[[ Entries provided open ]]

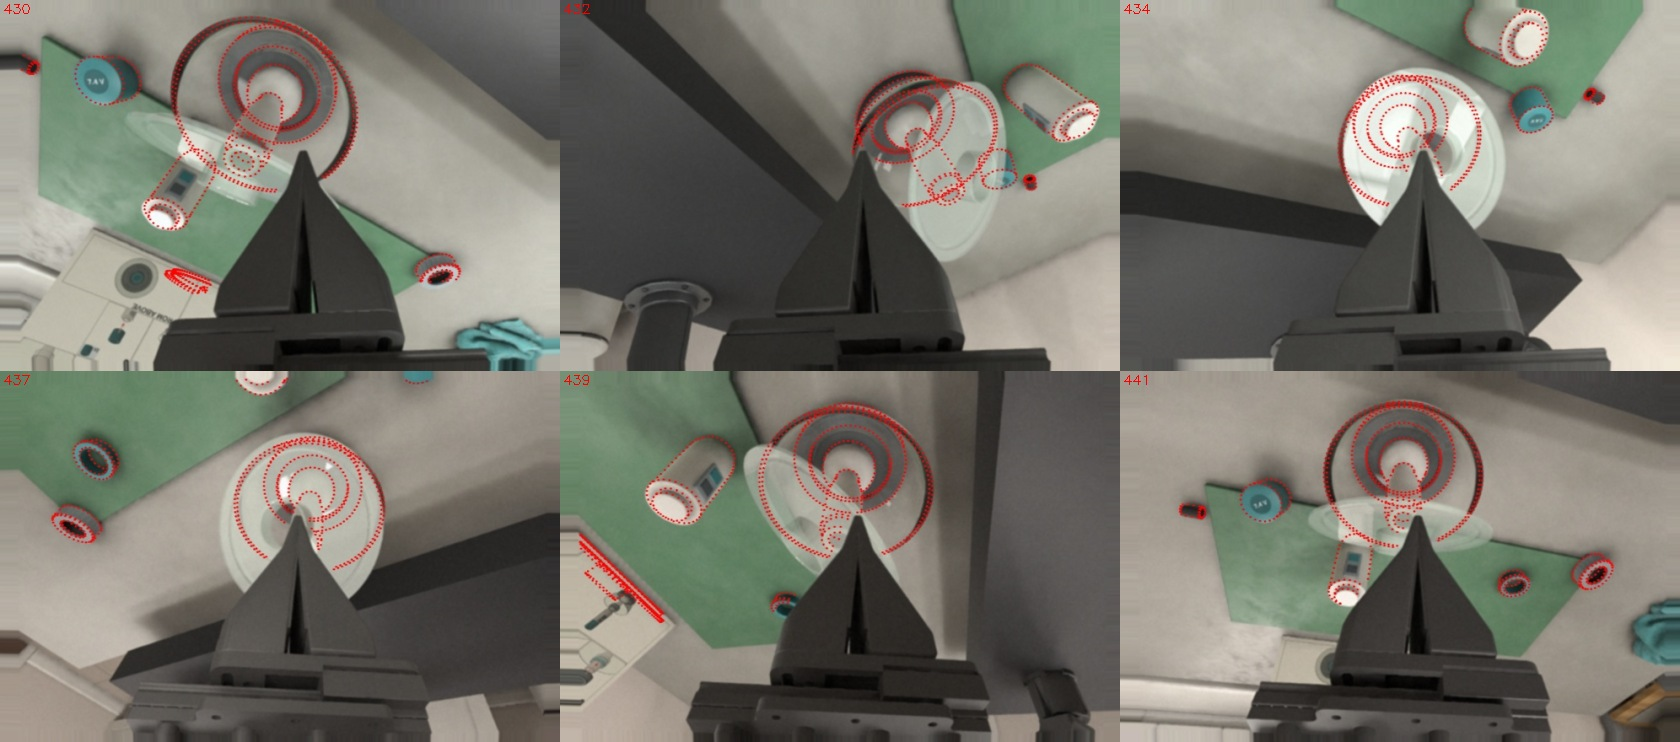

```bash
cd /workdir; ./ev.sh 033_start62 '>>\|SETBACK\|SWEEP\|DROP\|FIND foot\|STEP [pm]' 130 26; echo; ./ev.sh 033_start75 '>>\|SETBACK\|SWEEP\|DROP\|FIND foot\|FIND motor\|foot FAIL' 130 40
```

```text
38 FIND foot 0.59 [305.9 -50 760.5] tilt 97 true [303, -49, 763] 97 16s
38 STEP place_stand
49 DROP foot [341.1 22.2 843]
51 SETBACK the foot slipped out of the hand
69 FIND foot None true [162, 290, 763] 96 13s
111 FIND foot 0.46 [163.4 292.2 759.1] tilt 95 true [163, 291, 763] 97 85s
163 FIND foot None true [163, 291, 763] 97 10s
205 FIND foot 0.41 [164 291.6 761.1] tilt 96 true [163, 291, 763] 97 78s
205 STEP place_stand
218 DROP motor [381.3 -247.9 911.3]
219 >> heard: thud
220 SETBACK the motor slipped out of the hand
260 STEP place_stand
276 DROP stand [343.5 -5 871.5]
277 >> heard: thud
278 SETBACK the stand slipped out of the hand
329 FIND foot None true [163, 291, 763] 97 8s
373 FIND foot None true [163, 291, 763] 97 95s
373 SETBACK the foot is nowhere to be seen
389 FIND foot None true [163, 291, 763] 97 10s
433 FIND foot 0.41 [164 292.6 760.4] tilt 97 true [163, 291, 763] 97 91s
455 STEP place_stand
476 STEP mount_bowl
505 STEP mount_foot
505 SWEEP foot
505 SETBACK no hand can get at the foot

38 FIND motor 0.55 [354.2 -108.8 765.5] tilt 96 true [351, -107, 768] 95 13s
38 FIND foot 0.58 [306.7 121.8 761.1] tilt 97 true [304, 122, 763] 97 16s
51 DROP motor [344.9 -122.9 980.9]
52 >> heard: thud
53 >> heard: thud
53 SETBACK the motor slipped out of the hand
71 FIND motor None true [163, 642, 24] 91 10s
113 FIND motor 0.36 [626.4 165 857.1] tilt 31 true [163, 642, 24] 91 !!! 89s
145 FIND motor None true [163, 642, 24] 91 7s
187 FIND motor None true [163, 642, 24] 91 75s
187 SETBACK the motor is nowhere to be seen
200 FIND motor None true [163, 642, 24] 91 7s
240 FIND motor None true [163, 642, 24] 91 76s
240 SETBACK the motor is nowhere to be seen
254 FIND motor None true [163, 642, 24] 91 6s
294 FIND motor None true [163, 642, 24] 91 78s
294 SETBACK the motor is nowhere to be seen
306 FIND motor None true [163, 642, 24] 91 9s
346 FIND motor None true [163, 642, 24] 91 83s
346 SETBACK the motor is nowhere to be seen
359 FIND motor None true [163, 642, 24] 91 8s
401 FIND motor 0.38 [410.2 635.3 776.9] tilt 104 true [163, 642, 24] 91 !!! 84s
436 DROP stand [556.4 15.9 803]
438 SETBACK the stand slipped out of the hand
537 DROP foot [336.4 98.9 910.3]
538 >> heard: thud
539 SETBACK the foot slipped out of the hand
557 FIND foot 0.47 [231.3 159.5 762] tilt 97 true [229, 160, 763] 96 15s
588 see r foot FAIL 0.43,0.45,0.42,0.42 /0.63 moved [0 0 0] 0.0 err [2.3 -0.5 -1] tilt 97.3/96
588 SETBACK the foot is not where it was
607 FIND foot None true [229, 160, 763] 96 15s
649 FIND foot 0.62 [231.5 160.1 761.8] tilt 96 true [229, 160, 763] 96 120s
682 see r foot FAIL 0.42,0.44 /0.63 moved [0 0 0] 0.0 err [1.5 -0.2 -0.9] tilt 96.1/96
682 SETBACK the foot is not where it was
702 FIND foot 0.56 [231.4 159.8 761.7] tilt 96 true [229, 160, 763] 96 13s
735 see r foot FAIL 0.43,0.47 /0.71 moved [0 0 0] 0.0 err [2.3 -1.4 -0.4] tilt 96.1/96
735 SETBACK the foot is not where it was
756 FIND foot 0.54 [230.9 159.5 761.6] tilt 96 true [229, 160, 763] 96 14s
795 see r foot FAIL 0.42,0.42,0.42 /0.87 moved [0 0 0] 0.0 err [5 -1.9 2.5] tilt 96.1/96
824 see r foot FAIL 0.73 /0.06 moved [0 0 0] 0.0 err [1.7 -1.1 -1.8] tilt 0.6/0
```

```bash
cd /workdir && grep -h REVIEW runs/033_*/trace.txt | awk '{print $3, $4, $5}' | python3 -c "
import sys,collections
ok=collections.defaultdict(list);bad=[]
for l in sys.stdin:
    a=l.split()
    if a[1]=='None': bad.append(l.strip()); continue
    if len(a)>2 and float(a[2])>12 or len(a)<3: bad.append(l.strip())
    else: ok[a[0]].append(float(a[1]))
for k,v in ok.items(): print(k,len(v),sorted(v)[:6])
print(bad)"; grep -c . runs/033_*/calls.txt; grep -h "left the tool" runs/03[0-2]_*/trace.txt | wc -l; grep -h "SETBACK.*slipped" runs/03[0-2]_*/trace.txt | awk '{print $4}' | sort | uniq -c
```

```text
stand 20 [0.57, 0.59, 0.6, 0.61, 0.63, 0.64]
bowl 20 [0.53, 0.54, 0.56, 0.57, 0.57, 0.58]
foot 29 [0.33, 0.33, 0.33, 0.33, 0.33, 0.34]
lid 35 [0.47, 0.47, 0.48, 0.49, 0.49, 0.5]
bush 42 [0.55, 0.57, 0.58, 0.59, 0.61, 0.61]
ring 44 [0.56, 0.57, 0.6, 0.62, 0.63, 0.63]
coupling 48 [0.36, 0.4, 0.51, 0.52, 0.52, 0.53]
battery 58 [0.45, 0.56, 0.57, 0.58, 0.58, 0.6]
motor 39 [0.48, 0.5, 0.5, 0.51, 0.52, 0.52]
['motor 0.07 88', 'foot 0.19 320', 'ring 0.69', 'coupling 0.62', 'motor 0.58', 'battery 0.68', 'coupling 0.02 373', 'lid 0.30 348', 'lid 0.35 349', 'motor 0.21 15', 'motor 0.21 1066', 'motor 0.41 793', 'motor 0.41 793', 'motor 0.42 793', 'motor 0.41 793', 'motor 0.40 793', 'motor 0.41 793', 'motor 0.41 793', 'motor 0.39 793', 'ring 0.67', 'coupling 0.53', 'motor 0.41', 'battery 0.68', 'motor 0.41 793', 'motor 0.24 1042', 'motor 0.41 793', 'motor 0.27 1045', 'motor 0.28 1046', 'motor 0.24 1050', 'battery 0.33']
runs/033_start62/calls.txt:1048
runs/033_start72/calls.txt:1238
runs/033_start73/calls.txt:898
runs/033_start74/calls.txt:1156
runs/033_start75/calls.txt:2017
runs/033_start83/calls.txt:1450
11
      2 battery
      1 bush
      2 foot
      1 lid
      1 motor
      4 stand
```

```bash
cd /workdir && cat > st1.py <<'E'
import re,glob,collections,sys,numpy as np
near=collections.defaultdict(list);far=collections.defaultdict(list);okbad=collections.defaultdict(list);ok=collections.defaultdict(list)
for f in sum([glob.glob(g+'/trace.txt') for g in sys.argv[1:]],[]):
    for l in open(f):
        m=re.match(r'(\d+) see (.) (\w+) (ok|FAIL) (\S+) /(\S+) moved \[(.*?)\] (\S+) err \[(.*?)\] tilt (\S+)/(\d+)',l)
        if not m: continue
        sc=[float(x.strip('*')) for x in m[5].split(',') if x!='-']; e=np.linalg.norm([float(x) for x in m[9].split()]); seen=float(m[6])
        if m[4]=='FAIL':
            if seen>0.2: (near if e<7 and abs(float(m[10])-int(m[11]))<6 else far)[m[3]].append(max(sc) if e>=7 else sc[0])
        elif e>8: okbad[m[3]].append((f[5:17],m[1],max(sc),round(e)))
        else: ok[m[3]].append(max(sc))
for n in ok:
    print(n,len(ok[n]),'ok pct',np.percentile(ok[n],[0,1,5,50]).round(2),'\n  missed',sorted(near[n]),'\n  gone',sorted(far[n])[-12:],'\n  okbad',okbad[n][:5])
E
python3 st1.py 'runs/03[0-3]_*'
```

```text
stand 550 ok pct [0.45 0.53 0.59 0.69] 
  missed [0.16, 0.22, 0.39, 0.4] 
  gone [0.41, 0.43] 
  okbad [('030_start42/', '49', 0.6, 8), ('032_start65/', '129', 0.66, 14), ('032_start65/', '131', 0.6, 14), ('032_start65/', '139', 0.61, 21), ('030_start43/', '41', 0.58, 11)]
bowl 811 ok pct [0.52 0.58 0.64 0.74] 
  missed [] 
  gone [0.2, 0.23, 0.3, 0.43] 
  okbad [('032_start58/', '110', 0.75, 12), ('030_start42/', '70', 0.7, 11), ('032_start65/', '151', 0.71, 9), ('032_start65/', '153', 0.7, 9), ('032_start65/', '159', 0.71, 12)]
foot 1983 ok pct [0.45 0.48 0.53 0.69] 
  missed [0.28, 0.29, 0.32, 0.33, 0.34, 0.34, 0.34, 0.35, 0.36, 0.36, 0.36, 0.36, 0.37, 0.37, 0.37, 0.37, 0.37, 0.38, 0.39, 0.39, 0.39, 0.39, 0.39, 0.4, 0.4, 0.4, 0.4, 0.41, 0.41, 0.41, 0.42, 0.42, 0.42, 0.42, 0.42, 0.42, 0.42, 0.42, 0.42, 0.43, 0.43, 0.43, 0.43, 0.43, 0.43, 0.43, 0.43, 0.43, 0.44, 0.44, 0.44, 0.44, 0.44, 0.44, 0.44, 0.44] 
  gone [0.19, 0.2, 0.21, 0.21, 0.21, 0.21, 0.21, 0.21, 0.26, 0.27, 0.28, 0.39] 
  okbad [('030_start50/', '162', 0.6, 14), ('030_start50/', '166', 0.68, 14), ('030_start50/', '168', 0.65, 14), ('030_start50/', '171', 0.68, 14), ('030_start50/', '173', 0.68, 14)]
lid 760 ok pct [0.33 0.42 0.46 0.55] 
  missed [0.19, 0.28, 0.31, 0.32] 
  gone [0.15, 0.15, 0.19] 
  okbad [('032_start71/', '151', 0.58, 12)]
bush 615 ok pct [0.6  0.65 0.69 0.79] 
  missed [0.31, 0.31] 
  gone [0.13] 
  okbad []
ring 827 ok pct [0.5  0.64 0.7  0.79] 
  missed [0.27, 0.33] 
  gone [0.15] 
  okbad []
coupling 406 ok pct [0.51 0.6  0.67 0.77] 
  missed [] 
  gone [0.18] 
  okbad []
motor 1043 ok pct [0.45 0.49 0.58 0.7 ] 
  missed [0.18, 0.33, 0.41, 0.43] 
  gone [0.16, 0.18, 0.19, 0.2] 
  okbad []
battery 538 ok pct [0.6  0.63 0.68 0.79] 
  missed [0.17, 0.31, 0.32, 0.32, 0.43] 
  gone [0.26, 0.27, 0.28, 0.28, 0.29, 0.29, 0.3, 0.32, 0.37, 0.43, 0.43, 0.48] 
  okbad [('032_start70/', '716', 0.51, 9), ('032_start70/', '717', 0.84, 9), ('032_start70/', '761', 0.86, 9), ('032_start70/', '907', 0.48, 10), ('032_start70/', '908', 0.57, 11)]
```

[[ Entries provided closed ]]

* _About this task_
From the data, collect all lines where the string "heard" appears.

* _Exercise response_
219 >> heard: thud
277 >> heard: thud
52 >> heard: thud
53 >> heard: thud
538 >> heard: thud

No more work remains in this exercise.